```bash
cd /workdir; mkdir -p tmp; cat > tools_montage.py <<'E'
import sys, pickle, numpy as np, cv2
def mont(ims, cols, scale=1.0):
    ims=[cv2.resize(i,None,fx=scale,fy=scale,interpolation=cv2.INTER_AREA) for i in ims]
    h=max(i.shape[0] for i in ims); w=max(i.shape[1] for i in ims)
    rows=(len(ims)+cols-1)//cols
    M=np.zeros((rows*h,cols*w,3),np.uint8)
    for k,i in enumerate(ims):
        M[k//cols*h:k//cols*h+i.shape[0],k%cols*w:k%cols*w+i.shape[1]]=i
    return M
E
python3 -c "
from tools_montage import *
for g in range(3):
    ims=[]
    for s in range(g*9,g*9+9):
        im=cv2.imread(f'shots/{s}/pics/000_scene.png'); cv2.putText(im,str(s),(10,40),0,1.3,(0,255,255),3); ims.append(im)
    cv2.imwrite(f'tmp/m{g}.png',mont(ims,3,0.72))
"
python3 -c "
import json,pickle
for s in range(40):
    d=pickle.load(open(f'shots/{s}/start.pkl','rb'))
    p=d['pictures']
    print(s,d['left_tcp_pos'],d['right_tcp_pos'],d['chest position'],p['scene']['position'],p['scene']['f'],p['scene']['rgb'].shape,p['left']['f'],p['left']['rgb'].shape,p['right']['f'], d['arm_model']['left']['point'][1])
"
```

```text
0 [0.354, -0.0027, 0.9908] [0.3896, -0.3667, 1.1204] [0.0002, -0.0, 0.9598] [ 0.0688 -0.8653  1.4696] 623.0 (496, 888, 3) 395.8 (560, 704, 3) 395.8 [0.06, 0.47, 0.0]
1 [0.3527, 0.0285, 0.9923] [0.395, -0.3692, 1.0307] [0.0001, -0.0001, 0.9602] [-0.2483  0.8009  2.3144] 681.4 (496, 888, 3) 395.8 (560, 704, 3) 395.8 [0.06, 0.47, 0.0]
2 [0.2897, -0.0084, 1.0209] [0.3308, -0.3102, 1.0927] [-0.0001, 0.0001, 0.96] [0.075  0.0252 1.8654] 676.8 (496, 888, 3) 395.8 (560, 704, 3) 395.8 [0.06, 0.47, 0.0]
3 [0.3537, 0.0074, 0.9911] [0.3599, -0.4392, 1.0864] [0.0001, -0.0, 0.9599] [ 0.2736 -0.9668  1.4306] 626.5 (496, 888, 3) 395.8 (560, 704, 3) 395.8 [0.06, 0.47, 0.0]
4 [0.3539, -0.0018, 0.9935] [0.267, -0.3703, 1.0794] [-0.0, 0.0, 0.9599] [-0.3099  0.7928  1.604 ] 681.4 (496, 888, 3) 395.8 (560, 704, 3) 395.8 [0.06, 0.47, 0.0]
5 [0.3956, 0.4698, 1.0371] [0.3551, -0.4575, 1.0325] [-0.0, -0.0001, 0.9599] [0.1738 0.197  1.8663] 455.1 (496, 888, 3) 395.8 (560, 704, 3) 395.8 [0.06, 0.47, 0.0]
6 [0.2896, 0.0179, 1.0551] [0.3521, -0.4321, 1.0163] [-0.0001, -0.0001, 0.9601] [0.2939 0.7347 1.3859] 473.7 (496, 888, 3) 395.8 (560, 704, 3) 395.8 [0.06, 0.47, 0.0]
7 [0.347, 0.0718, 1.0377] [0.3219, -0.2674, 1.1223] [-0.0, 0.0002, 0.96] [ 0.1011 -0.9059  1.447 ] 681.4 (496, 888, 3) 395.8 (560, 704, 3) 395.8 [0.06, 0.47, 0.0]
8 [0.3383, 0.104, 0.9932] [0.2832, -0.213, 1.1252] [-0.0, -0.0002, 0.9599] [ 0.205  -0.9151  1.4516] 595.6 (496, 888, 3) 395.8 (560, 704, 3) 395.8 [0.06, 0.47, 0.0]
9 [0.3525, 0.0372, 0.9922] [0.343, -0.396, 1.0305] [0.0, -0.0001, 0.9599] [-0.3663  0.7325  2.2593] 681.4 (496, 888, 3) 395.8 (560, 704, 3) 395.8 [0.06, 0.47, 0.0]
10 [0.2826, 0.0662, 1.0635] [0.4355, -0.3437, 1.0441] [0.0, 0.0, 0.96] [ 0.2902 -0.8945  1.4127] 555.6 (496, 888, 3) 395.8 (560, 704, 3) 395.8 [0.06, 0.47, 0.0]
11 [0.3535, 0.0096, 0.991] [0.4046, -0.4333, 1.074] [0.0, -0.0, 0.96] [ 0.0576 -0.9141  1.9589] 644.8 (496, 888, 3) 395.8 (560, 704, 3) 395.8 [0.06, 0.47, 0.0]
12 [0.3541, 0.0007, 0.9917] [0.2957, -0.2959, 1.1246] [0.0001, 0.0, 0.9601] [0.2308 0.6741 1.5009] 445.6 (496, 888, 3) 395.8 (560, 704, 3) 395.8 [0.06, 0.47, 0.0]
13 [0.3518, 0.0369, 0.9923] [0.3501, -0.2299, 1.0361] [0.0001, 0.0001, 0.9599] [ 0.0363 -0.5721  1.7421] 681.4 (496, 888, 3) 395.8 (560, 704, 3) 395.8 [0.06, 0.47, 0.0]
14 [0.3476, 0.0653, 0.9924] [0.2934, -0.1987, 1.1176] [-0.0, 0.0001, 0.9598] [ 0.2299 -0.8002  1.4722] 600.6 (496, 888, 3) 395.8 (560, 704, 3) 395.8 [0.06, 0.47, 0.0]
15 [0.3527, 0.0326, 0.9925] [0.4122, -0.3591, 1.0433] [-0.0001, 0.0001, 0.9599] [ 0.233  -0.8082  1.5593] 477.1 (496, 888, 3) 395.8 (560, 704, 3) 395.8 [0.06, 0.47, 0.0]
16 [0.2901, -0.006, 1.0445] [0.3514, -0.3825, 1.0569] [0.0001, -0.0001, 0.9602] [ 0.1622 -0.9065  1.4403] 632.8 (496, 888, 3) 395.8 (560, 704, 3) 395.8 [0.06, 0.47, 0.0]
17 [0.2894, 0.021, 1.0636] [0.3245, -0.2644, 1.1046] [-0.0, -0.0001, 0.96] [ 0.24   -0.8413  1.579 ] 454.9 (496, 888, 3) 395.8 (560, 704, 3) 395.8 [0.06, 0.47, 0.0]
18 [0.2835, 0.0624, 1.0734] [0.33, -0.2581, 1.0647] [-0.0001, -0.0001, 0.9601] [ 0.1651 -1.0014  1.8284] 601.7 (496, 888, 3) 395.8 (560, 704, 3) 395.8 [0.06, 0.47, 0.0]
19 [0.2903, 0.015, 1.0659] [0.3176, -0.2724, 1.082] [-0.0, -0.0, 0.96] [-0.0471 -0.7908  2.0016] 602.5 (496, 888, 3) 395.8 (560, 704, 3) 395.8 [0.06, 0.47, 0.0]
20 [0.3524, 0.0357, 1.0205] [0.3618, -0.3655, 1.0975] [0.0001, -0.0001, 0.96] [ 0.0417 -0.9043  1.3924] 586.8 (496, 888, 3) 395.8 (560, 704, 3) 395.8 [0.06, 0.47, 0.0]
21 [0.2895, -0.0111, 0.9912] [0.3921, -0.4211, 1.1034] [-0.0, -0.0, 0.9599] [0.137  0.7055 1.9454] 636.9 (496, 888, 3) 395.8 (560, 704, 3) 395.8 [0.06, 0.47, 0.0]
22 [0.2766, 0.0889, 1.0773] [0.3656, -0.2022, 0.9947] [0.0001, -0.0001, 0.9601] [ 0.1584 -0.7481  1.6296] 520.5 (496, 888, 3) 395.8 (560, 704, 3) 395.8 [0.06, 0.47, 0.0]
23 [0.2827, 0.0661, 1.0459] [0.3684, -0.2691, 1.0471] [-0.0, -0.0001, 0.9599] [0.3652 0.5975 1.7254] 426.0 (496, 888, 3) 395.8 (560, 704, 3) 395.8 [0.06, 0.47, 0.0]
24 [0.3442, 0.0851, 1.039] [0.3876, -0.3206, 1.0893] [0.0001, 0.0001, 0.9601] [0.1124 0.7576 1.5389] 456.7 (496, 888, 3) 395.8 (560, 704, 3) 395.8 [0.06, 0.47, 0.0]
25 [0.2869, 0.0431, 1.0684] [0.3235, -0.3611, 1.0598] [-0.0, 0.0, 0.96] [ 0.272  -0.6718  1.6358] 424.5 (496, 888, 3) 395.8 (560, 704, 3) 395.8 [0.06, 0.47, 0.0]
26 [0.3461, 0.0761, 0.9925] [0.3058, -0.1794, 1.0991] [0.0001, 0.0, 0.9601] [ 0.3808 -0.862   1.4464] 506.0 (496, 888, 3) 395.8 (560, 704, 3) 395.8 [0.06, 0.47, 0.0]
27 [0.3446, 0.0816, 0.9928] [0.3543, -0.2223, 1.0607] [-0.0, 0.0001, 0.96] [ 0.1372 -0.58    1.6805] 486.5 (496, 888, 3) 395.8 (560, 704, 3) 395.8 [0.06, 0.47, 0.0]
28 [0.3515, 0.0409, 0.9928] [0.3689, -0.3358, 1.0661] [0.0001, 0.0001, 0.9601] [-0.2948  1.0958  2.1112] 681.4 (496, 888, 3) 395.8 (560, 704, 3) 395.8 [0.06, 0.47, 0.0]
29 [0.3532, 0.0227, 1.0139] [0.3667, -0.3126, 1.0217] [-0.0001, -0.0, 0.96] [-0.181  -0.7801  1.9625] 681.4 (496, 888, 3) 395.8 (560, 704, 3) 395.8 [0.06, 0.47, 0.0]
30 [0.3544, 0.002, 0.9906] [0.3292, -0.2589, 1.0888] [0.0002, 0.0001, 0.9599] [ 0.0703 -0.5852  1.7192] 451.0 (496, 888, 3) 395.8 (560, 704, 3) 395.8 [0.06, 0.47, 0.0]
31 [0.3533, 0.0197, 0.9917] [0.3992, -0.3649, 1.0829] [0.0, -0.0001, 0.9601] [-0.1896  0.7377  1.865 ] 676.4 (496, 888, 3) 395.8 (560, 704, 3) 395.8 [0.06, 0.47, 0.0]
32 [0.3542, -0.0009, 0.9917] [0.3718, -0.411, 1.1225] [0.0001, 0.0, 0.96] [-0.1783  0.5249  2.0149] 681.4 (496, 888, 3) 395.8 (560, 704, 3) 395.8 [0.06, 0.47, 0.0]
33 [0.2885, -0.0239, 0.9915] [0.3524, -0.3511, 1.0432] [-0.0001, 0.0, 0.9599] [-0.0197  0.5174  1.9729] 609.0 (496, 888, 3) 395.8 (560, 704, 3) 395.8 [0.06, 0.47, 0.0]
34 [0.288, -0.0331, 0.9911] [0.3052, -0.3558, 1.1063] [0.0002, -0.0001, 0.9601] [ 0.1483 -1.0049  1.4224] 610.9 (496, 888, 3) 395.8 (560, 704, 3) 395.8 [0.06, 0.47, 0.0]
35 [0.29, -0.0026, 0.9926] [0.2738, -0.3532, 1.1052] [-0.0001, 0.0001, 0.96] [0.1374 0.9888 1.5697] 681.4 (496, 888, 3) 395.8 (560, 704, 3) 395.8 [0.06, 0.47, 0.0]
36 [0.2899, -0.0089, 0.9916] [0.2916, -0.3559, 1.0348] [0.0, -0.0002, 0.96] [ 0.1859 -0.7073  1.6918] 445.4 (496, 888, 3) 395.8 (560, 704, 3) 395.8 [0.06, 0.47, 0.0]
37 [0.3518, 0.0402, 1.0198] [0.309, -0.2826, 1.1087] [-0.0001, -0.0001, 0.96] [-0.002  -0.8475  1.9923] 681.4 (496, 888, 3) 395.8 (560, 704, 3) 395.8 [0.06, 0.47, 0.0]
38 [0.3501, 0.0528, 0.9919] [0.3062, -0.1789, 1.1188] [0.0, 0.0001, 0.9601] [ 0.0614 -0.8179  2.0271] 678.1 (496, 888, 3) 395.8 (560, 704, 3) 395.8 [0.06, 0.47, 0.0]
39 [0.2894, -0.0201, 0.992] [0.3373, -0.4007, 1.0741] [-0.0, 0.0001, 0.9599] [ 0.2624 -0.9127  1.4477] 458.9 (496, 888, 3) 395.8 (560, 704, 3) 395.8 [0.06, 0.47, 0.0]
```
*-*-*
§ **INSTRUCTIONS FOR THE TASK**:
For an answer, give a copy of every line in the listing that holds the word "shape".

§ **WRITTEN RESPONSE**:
    h=max(i.shape[0] for i in ims); w=max(i.shape[1] for i in ims)
        M[k//cols*h:k//cols*h+i.shape[0],k%cols*w:k%cols*w+i.shape[1]]=i
    print(s,d['left_tcp_pos'],d['right_tcp_pos'],d['chest position'],p['scene']['position'],p['scene']['f'],p['scene']['rgb'].shape,p['left']['f'],p['left']['rgb'].shape,p['right']['f'], d['arm_model']['left']['point'][1])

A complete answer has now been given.